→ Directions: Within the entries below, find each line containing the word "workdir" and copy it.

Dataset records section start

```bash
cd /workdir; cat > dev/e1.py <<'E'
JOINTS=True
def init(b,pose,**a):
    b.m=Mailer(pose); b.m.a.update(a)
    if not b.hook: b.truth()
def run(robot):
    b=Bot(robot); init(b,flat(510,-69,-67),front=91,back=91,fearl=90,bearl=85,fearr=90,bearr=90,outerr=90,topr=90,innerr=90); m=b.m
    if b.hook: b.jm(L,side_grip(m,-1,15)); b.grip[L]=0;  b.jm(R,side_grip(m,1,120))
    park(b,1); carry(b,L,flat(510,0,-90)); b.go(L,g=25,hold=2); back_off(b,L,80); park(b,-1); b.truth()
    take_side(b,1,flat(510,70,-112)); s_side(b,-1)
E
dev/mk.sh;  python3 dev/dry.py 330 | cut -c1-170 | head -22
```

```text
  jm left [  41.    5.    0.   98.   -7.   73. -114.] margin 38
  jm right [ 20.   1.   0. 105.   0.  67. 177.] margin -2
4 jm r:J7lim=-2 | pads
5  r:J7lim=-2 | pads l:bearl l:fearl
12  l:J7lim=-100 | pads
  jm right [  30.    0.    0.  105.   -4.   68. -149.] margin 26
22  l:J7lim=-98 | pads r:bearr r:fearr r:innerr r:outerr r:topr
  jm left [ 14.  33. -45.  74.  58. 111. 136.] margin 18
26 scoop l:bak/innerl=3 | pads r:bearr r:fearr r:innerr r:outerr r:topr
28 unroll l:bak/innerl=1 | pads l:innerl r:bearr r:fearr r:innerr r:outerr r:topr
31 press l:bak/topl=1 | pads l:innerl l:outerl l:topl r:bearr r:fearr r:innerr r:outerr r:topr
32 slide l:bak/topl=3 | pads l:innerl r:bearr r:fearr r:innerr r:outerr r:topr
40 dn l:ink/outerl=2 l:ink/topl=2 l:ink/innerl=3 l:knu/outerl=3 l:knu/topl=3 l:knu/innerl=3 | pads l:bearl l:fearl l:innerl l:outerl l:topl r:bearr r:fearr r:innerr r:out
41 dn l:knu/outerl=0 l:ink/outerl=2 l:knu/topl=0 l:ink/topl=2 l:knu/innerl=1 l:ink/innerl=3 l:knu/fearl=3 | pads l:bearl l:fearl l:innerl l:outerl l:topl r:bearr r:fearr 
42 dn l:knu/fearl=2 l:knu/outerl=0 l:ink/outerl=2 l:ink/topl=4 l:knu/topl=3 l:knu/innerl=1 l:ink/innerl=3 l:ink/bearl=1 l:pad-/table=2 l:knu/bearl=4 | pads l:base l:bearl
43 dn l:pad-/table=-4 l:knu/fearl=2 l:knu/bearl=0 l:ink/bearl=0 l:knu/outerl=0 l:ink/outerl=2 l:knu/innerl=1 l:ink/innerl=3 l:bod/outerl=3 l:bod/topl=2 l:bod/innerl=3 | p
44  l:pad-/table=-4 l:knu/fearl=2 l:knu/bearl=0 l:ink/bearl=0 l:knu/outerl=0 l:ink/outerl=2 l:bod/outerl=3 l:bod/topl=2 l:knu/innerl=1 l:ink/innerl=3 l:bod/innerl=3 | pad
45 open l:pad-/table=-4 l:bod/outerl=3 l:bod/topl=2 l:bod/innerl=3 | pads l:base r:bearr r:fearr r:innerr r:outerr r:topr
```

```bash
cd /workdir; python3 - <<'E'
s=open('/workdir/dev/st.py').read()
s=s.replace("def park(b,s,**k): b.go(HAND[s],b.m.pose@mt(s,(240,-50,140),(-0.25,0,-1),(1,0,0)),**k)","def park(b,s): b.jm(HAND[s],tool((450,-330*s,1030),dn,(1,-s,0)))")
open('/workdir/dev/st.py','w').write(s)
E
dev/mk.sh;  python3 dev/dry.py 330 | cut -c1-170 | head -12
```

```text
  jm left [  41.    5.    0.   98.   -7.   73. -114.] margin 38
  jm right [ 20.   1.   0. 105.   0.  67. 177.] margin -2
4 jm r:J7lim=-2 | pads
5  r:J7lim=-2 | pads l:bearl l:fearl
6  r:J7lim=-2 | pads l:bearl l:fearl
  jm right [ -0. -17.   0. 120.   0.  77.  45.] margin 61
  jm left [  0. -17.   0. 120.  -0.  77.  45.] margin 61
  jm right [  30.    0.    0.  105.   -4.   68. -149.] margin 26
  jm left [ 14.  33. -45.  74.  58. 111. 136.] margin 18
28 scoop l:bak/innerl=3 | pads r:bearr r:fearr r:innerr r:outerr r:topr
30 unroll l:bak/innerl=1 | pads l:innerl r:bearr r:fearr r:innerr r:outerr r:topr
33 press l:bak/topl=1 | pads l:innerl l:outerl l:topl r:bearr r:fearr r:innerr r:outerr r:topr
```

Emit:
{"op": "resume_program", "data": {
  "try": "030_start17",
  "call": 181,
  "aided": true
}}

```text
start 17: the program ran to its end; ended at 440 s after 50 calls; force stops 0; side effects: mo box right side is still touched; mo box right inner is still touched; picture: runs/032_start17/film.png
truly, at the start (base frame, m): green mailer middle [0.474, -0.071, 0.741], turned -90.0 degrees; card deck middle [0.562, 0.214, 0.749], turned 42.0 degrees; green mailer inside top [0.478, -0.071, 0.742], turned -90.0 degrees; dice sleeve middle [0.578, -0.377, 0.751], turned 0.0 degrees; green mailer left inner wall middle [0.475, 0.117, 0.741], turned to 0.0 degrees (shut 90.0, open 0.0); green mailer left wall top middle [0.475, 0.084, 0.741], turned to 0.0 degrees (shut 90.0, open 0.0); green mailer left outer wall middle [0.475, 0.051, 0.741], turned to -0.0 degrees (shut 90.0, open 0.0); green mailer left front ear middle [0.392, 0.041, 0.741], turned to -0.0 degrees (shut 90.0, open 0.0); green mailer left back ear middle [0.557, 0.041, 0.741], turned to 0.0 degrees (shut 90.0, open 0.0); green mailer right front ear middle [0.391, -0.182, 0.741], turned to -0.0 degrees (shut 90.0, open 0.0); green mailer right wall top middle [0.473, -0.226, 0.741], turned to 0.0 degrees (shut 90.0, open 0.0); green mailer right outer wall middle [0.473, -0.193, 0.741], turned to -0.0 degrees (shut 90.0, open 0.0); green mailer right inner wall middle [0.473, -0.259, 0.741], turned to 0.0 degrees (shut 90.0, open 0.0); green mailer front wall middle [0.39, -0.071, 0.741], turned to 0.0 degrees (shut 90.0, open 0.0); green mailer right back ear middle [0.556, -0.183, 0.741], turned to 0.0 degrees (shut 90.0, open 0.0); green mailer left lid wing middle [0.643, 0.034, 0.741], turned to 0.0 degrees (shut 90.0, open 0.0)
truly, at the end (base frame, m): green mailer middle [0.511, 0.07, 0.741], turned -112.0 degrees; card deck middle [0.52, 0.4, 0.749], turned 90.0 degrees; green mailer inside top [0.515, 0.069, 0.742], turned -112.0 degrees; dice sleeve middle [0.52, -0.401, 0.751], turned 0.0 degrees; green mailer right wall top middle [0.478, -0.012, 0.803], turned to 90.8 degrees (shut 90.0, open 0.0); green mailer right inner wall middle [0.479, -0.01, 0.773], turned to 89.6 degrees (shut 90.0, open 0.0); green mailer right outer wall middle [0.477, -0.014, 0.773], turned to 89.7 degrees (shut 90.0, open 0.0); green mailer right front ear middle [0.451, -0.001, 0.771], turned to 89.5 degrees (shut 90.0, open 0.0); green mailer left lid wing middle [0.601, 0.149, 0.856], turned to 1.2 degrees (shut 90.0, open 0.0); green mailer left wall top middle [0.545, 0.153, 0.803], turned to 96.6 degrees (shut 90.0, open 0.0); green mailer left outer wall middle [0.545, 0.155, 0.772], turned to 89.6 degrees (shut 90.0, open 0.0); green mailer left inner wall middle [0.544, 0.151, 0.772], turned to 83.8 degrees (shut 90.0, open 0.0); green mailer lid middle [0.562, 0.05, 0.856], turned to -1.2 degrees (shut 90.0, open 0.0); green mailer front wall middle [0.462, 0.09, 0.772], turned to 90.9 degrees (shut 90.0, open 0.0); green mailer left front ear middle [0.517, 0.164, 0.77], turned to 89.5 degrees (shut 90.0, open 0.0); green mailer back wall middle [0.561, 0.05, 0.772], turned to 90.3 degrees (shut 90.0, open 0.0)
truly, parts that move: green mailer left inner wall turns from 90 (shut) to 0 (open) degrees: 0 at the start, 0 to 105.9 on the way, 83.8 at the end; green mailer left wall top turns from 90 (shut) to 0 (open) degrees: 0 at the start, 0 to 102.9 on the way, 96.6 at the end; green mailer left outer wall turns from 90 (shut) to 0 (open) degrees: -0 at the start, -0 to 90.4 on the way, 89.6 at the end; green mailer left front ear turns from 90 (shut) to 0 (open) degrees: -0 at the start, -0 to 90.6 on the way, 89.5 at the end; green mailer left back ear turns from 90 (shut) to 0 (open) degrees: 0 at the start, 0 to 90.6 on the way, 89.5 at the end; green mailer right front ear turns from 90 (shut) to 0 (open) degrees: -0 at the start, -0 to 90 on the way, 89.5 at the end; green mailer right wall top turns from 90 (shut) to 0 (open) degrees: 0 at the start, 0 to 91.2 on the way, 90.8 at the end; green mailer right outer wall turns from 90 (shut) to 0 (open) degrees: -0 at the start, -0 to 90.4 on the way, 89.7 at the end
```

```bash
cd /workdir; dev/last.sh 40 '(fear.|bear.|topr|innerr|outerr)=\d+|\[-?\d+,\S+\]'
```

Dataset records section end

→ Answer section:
cd /workdir; cat > dev/e1.py <<'E'
cd /workdir; python3 - <<'E'
s=open('/workdir/dev/st.py').read()
open('/workdir/dev/st.py','w').write(s)
cd /workdir; dev/last.sh 40 '(fear.|bear.|topr|innerr|outerr)=\d+|\[-?\d+,\S+\]'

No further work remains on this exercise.